The Nearly Universal Cupholder

05 Monday Sep 2016

Posted by ninachildish in Disability, Reviews

≈ 4 Comments

Tags

aids and adaptations, disability, product design, wheelchair

Yes it’s a product review. I’m sorry. But it’s also my first one so please show leniency.

I wanted a cup-holder for my wheelchair. Sure, without both hands taken up with crutches I can hold a coffee, or put a bottle of water on my lap, but it always leads to confusion, stuff-balancing, cold legs, hot hands, or a mix of various pains and faff. I was given a cup holder meant for buggies a while ago, which needs a cylindrical frame of a certain diameter to fit.  However, my powerchair doesn’t seem to have this at all, except in places I can’t reach. Unhelpful. Most wheelchair cup-holders I could find seemed to be clamp-based which wouldn’t work on my chair either, due to the hardware under the arms.
I’d been keeping an eye on the Nearly Universal Cup Holder for a while on Amazon UK, torn between the reviews (overwhelmingly positive) and the price (£17.95 – a little prohibitive for what is essentially a piece of plastic and some Velcro) but in the end after yet another frozen-frappuccino-hand I decided to give it a go.

File_000 (1)

Setup was pretty easy – I was concerned about the amount of hardware underneath the arm as Quickie powerchairs are wont to have, but the Velcro straps were no problem. Without using the extra foam pads provided, there was only about a 1cm give each way when gently jiggled. It’s easy to remove, if you have to squeeze into a tight gap (and I would recommend removing it if you’re not totally sure, in case of breakage).

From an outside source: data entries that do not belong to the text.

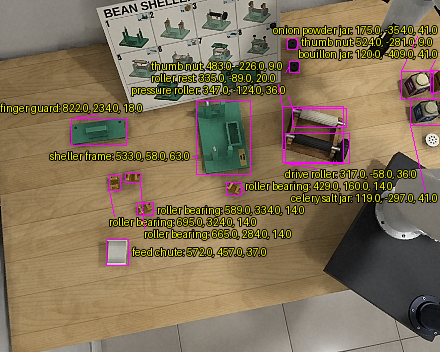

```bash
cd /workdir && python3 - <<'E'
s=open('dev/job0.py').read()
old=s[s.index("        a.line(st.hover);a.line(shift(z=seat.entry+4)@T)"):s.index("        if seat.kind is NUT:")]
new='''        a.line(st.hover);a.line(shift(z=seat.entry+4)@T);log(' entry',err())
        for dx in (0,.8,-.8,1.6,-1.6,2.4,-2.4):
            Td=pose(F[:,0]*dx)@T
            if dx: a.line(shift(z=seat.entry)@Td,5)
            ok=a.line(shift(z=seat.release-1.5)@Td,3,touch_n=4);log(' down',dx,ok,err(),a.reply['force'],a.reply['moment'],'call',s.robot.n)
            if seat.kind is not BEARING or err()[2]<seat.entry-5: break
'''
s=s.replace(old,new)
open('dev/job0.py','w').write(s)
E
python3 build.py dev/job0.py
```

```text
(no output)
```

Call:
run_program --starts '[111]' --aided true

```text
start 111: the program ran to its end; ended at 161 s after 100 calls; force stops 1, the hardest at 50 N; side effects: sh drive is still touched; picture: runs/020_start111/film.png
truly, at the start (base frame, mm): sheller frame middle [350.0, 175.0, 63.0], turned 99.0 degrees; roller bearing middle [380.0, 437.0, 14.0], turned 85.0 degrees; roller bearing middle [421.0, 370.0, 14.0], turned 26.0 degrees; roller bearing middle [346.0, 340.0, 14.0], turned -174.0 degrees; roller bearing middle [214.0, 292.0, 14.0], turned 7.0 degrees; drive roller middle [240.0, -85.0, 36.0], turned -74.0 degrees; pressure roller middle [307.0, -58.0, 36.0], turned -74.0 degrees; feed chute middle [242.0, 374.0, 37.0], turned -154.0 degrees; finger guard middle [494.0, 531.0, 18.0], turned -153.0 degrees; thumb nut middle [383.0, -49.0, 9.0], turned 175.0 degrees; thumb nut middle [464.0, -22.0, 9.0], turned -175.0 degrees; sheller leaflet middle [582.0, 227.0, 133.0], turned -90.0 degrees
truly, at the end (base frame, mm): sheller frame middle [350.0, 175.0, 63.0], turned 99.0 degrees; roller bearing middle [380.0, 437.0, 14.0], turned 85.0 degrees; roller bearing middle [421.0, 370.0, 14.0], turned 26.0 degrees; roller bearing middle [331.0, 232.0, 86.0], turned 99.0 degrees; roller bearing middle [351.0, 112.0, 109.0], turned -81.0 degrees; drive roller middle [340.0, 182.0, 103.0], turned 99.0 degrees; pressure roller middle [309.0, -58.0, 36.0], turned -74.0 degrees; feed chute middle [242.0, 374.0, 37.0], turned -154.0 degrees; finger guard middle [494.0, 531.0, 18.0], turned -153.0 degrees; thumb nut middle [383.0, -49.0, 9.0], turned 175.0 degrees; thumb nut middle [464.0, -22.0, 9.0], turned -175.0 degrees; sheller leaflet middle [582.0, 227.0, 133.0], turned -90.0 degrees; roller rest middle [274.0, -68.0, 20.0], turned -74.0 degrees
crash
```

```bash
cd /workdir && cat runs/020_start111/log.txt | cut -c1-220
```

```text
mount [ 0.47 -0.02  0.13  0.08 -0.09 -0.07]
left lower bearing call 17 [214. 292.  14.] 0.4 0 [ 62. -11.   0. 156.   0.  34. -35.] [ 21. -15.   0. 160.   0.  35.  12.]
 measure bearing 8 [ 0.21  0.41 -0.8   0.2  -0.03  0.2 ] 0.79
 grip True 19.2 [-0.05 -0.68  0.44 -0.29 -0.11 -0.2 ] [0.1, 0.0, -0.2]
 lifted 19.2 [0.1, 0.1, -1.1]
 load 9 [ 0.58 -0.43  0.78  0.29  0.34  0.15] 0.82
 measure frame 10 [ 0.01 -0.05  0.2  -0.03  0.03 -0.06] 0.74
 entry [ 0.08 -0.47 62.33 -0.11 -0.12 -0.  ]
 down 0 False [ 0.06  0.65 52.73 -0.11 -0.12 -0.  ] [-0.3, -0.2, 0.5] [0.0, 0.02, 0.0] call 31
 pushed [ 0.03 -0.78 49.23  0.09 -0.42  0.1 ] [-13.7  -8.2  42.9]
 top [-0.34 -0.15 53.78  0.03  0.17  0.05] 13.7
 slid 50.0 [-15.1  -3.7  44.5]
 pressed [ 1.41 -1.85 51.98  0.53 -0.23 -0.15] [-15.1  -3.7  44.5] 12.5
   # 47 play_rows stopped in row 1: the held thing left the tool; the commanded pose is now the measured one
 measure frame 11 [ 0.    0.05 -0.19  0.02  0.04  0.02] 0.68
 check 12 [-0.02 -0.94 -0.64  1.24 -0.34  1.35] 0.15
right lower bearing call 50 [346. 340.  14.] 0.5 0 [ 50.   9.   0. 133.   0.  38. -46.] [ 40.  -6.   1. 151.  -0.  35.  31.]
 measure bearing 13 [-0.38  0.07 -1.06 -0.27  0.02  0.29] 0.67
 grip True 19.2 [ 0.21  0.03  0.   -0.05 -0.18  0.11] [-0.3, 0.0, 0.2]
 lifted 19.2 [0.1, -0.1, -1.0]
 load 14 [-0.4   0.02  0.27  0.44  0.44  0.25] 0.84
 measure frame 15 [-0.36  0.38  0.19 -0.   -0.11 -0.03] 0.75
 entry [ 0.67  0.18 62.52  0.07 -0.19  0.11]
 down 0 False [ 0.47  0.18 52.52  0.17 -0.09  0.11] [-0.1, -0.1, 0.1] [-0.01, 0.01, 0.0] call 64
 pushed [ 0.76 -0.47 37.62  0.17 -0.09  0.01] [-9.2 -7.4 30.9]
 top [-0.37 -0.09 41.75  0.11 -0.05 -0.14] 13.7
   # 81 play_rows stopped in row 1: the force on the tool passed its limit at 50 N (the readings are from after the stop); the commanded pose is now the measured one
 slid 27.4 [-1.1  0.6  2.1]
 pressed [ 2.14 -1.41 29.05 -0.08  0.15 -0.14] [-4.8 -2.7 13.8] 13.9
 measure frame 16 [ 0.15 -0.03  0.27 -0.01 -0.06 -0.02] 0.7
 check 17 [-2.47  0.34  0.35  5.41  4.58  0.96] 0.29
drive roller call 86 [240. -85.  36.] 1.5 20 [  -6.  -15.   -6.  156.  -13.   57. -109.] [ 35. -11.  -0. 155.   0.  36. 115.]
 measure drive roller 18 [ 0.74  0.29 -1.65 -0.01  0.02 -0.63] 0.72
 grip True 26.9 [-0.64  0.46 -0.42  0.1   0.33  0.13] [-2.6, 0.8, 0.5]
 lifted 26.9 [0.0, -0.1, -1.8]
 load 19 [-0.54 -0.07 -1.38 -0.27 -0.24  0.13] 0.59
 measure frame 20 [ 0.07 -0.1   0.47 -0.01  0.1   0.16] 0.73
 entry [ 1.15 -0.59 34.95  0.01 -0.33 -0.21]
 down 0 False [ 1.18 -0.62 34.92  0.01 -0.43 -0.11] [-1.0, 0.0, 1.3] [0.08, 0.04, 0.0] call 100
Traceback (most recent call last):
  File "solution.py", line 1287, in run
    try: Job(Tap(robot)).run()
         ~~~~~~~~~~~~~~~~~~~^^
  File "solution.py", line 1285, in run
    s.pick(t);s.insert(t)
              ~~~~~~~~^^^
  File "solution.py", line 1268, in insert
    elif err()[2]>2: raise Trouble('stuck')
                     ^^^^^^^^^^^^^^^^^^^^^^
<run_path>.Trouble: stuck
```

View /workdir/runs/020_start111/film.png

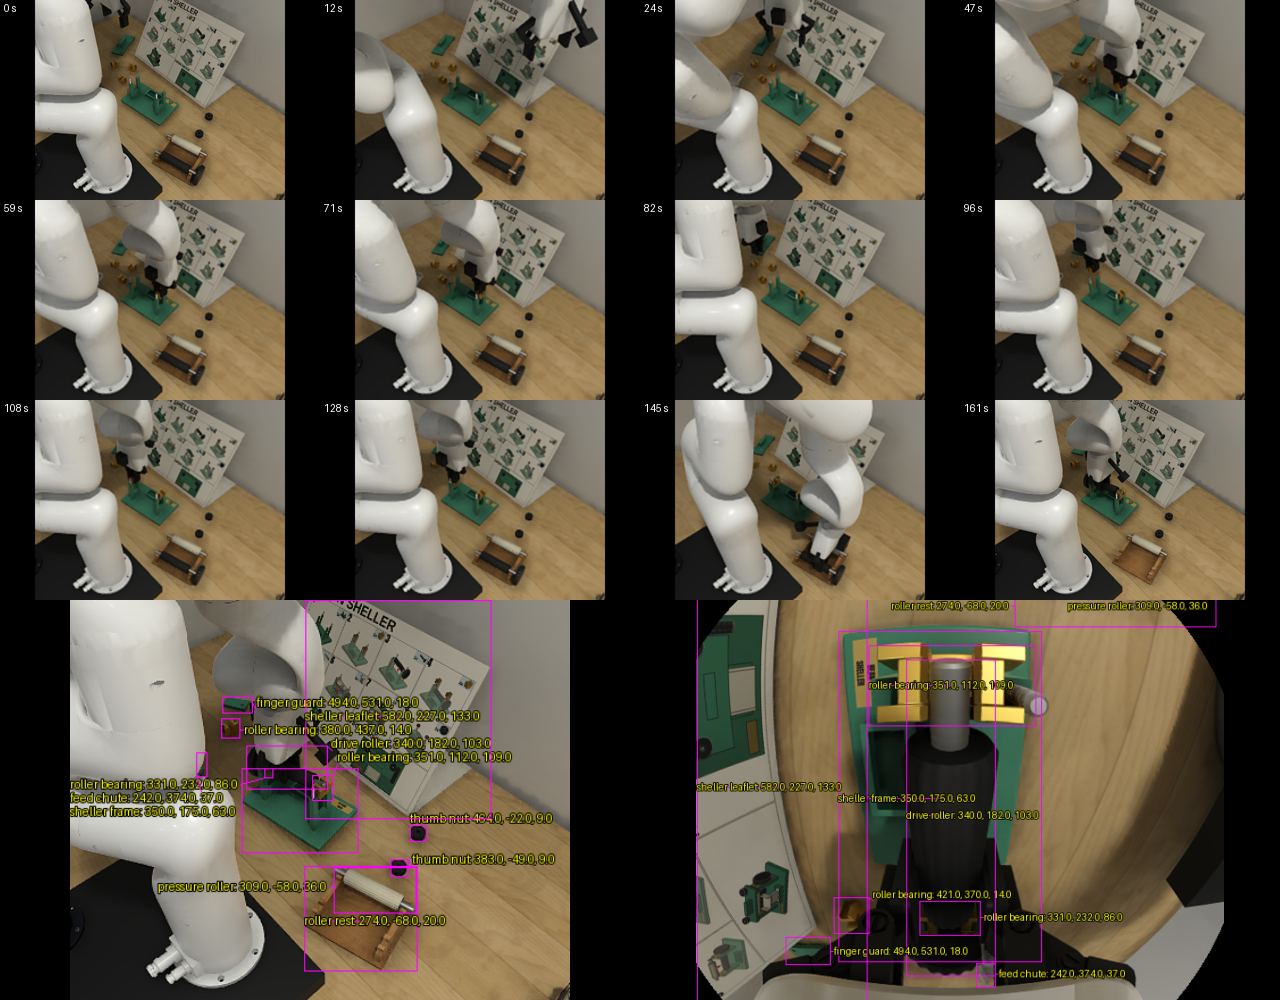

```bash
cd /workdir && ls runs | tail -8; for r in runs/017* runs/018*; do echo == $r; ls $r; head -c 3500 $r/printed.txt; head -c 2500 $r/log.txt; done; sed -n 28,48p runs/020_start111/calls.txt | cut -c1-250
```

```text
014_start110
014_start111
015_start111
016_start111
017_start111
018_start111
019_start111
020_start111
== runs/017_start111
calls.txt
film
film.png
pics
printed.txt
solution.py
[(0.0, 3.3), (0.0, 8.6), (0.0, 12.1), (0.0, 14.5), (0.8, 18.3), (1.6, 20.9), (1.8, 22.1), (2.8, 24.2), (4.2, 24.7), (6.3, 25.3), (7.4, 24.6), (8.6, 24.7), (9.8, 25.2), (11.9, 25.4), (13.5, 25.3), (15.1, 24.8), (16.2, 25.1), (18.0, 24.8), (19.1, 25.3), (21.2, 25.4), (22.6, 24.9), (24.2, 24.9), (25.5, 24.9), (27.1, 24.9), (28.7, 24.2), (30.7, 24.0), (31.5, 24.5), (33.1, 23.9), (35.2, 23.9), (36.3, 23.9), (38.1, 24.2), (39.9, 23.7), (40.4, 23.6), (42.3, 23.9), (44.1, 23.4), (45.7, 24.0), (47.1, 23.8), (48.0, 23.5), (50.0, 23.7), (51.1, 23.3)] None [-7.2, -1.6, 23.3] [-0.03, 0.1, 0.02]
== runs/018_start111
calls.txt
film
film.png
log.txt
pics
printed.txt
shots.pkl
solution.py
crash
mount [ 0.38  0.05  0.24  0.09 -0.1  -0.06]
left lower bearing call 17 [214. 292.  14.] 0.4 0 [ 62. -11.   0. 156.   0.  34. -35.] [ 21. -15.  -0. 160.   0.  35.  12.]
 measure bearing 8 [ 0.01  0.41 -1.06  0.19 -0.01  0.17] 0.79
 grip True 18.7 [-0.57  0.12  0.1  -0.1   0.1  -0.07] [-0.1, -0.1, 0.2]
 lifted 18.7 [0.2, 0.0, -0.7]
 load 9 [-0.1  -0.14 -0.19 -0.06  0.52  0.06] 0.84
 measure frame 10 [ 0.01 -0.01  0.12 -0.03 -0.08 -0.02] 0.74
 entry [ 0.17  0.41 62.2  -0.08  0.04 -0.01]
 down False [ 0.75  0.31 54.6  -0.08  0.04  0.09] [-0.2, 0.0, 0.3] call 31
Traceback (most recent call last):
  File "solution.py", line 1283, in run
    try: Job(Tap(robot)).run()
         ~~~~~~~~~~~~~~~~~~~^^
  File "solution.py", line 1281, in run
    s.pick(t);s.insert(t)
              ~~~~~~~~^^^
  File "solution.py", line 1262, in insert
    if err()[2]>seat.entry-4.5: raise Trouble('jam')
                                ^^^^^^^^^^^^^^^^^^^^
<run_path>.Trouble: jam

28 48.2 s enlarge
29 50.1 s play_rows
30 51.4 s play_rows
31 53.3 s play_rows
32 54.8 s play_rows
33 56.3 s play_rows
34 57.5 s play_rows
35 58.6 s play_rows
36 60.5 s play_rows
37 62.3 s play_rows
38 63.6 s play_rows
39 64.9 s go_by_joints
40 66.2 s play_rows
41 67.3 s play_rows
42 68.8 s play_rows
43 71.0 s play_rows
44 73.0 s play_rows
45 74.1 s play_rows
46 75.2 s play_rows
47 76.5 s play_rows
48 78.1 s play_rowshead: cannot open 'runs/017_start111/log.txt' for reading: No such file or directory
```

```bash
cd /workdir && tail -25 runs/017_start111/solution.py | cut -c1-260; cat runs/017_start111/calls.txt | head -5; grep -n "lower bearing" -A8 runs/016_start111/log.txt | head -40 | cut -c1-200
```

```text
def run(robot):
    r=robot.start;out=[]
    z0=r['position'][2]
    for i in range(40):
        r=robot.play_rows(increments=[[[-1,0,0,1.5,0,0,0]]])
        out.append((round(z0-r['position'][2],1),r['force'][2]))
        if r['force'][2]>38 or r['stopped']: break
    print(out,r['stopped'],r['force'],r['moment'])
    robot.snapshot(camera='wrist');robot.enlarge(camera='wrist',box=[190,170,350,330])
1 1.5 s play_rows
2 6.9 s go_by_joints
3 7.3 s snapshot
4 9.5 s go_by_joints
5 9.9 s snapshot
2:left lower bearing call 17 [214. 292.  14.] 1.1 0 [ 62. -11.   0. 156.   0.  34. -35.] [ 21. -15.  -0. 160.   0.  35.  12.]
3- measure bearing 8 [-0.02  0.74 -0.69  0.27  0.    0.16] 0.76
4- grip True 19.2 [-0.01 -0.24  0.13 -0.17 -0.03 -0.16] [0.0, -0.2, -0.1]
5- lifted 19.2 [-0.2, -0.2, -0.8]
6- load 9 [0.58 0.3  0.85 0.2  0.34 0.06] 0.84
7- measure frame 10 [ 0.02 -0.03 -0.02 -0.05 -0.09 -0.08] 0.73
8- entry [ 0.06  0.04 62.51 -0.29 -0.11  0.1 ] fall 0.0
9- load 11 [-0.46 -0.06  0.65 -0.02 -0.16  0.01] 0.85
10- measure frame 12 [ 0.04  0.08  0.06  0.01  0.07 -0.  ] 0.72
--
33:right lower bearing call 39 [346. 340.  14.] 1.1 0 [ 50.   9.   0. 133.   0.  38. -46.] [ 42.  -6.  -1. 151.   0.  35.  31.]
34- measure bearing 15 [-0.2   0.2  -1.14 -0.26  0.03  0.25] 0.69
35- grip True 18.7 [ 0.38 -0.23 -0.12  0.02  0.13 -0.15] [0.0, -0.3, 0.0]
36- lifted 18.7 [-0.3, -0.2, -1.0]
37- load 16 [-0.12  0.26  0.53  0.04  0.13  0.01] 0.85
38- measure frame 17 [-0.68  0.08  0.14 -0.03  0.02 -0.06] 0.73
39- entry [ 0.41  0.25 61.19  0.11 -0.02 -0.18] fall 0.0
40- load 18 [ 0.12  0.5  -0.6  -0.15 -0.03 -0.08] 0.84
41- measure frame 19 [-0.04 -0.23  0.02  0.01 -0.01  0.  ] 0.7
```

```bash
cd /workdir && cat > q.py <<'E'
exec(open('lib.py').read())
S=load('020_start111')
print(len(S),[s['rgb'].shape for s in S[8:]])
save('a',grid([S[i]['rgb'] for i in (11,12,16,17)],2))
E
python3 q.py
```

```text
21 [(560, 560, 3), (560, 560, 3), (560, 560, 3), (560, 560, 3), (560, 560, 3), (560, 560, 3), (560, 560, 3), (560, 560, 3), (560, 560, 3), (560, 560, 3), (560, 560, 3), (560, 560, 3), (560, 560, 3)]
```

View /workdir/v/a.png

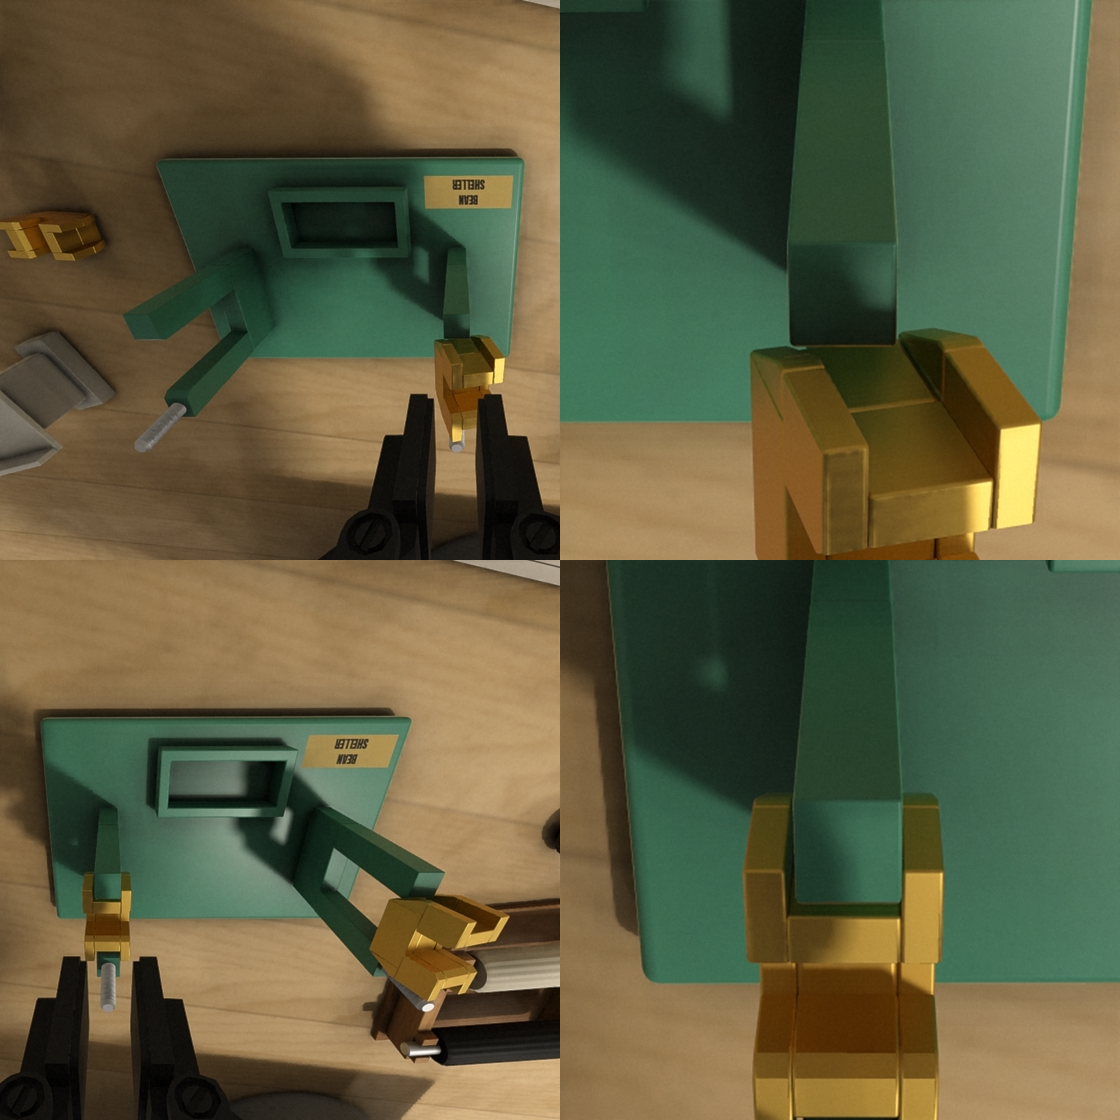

I recommend this product if you have a wheelchair or powerchair with standard width arms (mine are just over 2″ across) – and if you’re not sure if it will fit your chair, the OH-4 website has a contact form so you can check before you buy (you don’t have to buy from the USA website – it’s on Amazon UK).

Happy drinking!

Update, Dec 2018 – I’ve now been using this product for over two years and it’s held up remarkably well. It’s more robust than I’d imagined – I often use the cupholder to hang my shopping bag off too and it hasn’t warped or bent at all! This durability makes it incredibly good value for money in my eyes. 

 

The buggy/bus saga rolls on….

30 Tuesday Aug 2016

Posted by ninachildish in Disability

≈ 1 Comment

Tags

access, bus, disability, transport, wheelchair

(Again, apologies for the formatting. I wrote this on my iPad and copied it over.)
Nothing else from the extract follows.